Anisotropic Electrical Percolation Due to Chaotic Mixing of Short Carbon Fibers and Low Density Polyethylene
S.G. Kasliwal, A.A. Ogale, D.A. Zumbrunnen, May 2001
Three-dimensional batch chaotic mixing of short carbon fibers (SCF) and low-density polyethylene (LDPE) is investigated as a means to obtain thermoplastic composites with directional electrical properties. Previous studies investigated carbon black filled systems and revealed that anisotropic electrical properties can be obtained by chaotic mixing at various filler concentrations. The present study focuses on network formation among short carbon fibers used as the conducting filler. The directional electrical properties in terms of static dissipation times and volume resistivities are related to microstructures. These properties are compared to the properties of composites obtained by conventional mixing processes.
Study of Flow Marks during Thin-Wall Injection Molding
Guojun Xu, Kurt W. Koelling, May 2001
In this paper, the effect of polymer rheology, injection speed, mold geometry, melt temperature, mold temperature and lubricant on flow marks was studied. The results show that the most important factor affecting the flow marks is injection speed. It is found that the flow marks did not occur at high injection speeds. Mold geometry also has an effect on the flow marks. However, mold temperature and melt temperature were determined to have little effect on the flow marks. It is also found that the polymer with the highest dynamic viscosity, elastic modulus and first normal stress difference, and longest relaxation time exhibits flow marks over the widest range of processing conditions.

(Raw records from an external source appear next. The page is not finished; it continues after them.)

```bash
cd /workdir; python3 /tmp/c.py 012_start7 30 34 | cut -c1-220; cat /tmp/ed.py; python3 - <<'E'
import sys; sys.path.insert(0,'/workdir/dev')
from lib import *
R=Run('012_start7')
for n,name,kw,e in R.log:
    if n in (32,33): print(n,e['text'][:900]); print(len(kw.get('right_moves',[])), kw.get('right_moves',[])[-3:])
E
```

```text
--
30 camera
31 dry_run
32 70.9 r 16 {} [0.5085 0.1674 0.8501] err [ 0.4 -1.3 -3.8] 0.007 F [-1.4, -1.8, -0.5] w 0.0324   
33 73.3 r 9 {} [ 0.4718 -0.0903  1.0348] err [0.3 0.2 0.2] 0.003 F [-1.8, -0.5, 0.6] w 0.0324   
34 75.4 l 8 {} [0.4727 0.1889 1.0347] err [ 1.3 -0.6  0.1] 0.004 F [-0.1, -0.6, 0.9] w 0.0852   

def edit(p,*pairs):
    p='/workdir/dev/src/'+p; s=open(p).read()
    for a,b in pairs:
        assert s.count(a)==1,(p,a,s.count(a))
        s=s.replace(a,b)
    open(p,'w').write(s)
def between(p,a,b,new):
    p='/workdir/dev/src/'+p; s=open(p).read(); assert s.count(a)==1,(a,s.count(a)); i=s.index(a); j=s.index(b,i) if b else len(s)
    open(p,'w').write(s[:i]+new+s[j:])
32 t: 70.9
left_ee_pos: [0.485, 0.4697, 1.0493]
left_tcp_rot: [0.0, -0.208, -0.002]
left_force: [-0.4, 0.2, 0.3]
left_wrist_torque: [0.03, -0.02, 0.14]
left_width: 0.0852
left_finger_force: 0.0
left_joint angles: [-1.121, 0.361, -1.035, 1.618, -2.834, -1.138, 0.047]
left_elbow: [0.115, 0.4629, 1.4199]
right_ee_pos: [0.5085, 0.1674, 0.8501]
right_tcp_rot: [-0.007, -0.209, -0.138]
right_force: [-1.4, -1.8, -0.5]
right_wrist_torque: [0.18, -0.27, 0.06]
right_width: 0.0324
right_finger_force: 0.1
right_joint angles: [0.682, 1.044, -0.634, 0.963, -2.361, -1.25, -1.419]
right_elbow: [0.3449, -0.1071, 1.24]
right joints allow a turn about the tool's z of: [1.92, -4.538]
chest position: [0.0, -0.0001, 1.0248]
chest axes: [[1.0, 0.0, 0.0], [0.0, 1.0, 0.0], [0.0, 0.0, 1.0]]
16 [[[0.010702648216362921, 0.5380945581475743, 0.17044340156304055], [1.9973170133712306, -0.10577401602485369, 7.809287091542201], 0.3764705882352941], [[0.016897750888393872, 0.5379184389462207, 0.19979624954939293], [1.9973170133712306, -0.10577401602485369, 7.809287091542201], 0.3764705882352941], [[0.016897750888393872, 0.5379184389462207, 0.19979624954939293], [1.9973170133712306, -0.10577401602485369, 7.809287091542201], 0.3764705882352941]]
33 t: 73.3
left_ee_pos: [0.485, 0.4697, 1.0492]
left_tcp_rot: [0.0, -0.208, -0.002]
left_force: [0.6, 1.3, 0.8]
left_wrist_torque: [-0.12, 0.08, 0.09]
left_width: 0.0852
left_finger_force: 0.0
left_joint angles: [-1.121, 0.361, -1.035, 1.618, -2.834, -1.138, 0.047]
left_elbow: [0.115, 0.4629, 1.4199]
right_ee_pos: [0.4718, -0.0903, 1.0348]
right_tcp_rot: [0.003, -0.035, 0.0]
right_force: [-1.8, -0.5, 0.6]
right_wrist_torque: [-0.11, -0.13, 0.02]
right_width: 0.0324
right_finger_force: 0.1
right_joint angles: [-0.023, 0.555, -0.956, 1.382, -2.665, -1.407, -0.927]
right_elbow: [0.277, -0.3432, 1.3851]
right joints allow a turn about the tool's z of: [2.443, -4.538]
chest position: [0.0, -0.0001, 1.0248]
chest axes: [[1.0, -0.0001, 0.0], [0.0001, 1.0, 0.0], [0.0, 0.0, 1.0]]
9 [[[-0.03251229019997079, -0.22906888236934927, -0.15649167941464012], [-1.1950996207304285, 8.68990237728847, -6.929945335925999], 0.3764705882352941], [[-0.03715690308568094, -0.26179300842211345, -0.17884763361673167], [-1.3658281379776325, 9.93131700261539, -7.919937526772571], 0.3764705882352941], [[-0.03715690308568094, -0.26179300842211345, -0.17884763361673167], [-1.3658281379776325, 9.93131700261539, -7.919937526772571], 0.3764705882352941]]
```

Effect of Layer Orientation on the Mechanical Properties of FDM Produced ABS Test Specimens
Nicole L. Hoekstra, Bryan P. Kraft, Jeffrey L. Newcomer, May 2001
As with other forms of rapid prototyping, fused deposition modeling (FDM) creates parts by depositing a thermoplastic in layers. The mechanical properties of these parts are anisotropic due to this layering, with the part being weaker than the published material properties. Since FDM parts are sometimes used as working prototypes, it is important to understand the degree of these variations. This investigation studied the effect of six different build orientations on six mechanical properties for test parts built of ABS. While parts built on end were understandably the weakest in all tests, properties were the best for parts built on edge versus parts built flat. Also, specimens oriented parallel to the x-axis of the FDM had improved properties over specimens built with a 45° rotation, regardless of layer orientation.